Country - Poland
Poland Country Information
Poland is a high-income republic in Central Europe. Warsaw is the capital and the largest city. Poland has common borders with Lithuania in the northeast, Belarus in the east, Ukraine in the southeast, Slovakia and Czech Republic in the south and Germany in the west. The northern border is a coastline with Baltic Sea. Polish is the official language and Roman Catholicism is the main religion.
According the estimate of 2017, Poland had a total population of 38,433,600 and the average density of population was 123 people per square kilometer. Poland has recorded the per capita GDP (nominal) at US$ 16,200 as per the estimates in 2018. Poland is regarded as the one and only European nation that has eschewed the recession in the late 2000s (and the early 2010s) on account of its robust economy. Poland is favoured with consistently strong internal domestic market, low private debt and lower levels of unemployment. The successful performance on macro-economic level can be attributed to the highly efficient management in transition from the centrally planned economy to the market-based economy. The strong performance at domestic level makes the country less dependent on export revenue.
The main items of exports from Poland are furniture, foodstuff, motorboats, light planes, hardwood products, clothing, shoes and cosmetics. The top imports into Poland are computer machinery, electric equipment, vehicles, mineral fuels, plastics, iron and steel and pharmaceuticals. The total value of imports in 2017 was US$ 217.98 billion and that of exports was US$ 221.30 billion, as per the reports of Global Business Knowledge.
Tourism contributes a good share of 5-6 % to the GDP in Polish economy. Apart from fetching foreign revenue, the tourism industry is a bread winner for about 7.6 lakhs of people who form 4.7% of the total workforce.
Poland is mainly known for flat lands except at the places like Carpathian Mountains which lie all along the common borders with Germany stretching to Ukraine. The cable benches/sofas that glide smoothly over the snow covered mountains offer a panoramic view and a passing-show of the surroundings. Mountain-biking at Karkonosze range, skiing at Krakow and the Tatras and hiking at the unspoilt open meadows and thick forests at the region around Bieszczady between Ukraine and Slovakia are the activities that lure even the tourists who are wet behind ears in adventurist avocations.

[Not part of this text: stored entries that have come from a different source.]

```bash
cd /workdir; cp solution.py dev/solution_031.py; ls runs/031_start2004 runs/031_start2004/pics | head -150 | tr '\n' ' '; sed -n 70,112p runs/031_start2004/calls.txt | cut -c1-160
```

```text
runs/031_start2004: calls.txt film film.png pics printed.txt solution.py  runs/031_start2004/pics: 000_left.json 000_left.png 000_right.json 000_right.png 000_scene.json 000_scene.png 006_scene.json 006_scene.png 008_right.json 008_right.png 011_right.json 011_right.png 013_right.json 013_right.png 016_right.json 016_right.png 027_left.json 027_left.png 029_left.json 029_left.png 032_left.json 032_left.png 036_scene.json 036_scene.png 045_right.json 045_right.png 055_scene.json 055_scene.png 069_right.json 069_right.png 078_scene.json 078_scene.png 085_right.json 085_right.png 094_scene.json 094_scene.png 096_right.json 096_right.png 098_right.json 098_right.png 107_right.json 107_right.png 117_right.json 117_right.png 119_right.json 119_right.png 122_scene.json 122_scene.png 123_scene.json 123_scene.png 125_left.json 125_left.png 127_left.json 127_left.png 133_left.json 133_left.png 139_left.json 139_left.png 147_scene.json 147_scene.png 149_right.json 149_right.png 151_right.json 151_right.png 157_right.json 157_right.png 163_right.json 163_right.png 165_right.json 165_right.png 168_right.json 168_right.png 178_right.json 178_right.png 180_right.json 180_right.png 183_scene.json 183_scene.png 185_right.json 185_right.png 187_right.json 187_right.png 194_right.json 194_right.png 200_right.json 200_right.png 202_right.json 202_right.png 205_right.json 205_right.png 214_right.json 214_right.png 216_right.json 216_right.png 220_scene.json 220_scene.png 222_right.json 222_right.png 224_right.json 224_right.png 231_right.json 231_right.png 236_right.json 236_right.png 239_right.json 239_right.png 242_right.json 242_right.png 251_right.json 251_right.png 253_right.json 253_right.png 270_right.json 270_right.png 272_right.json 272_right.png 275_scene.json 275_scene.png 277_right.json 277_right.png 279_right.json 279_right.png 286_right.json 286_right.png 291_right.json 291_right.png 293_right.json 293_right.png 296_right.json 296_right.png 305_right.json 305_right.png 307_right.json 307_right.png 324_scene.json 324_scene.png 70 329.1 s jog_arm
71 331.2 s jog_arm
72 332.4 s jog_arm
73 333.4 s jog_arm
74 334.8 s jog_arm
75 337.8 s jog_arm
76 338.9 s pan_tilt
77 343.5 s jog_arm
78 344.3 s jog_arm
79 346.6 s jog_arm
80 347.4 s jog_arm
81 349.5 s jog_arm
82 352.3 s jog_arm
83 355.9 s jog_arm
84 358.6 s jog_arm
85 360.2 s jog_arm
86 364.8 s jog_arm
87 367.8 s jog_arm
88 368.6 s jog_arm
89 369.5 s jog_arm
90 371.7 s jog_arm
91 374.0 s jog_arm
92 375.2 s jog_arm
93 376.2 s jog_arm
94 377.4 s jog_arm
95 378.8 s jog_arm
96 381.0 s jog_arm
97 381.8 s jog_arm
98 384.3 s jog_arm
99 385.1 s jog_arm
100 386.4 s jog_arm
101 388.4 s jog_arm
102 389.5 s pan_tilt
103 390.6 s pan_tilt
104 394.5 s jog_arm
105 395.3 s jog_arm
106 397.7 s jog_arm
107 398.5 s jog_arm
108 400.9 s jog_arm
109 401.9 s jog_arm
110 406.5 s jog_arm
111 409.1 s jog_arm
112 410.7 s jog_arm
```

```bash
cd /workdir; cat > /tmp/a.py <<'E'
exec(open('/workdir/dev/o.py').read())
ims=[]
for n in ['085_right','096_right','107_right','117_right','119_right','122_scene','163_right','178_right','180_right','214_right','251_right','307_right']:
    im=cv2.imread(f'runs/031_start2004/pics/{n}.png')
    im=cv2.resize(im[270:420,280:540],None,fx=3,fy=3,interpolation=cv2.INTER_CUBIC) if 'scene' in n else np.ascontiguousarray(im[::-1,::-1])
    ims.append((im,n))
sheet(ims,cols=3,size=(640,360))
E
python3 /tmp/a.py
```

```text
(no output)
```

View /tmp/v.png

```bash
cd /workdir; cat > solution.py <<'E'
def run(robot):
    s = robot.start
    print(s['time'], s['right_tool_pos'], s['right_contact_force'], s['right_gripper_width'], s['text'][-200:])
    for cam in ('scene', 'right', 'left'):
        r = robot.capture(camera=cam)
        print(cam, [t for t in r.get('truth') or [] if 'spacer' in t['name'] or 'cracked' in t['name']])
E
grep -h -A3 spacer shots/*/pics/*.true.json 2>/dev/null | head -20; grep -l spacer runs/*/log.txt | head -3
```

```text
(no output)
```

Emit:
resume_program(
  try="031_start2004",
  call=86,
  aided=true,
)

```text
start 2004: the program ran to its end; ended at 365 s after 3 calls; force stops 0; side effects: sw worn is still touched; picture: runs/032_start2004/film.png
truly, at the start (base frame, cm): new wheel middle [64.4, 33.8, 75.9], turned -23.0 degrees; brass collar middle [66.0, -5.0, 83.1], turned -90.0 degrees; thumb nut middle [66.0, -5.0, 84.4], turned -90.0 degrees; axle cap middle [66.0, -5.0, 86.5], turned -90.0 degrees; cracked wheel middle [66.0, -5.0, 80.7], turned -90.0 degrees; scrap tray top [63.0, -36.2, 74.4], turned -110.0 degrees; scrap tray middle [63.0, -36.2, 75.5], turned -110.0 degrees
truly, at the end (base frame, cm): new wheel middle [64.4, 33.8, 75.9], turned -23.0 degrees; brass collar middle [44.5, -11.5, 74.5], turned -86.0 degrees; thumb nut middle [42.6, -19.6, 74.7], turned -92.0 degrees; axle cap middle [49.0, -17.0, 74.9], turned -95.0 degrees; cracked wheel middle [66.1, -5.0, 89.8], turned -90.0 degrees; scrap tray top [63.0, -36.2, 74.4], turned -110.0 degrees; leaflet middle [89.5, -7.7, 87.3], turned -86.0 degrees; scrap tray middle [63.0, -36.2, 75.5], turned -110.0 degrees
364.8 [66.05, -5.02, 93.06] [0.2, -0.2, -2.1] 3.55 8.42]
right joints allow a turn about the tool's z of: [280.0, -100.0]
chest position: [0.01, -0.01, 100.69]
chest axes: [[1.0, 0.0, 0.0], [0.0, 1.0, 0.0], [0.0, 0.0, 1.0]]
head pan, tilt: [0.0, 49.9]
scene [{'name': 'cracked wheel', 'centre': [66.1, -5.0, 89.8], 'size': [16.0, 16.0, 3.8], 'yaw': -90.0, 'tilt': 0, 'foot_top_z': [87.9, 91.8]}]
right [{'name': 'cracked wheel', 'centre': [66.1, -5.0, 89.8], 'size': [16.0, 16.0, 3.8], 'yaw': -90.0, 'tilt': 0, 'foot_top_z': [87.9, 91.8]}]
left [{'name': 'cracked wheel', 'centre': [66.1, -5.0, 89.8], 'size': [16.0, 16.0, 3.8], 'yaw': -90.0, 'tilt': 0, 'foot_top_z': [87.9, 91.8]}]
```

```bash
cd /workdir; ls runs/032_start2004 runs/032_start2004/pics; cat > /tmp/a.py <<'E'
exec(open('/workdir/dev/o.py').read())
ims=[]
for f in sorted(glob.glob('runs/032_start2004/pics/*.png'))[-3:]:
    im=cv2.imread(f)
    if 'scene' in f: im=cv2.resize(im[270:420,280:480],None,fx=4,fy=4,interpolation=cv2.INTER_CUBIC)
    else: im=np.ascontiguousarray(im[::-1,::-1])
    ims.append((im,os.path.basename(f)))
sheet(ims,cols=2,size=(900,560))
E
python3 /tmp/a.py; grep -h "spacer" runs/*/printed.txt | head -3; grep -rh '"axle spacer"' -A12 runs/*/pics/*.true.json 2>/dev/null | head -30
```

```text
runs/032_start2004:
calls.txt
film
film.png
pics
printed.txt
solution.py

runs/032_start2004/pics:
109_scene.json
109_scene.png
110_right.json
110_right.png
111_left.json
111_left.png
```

The Gdansk seaport at the coast of Baltic Sea is famous for having been the chaotic hub of Poland’s anti-communist revolt in 1980s led by the dynamic leader Lech Walesa. Gdansk flourished well in the Middle Ages as a key trade link to the external world and the seaport continues to play a crucial role in export-import logistics. The European Solidarity Centre at Gdansk was inaugurated in 2014 and this consists of seven halls marked from A to G in alphabetical order. Visitors can go through the visual presentations of photos and video footages narrating different stages of triumphant rebellion by the dockyard workers, visit the former prison cells and the interrogation rooms and learn about the active revolutionary role played by Lech Walesa. However, the hall G is earmarked for theological theme advocated by the Pope John II of the Vatican City who was born in the city of Wadowice in Poland.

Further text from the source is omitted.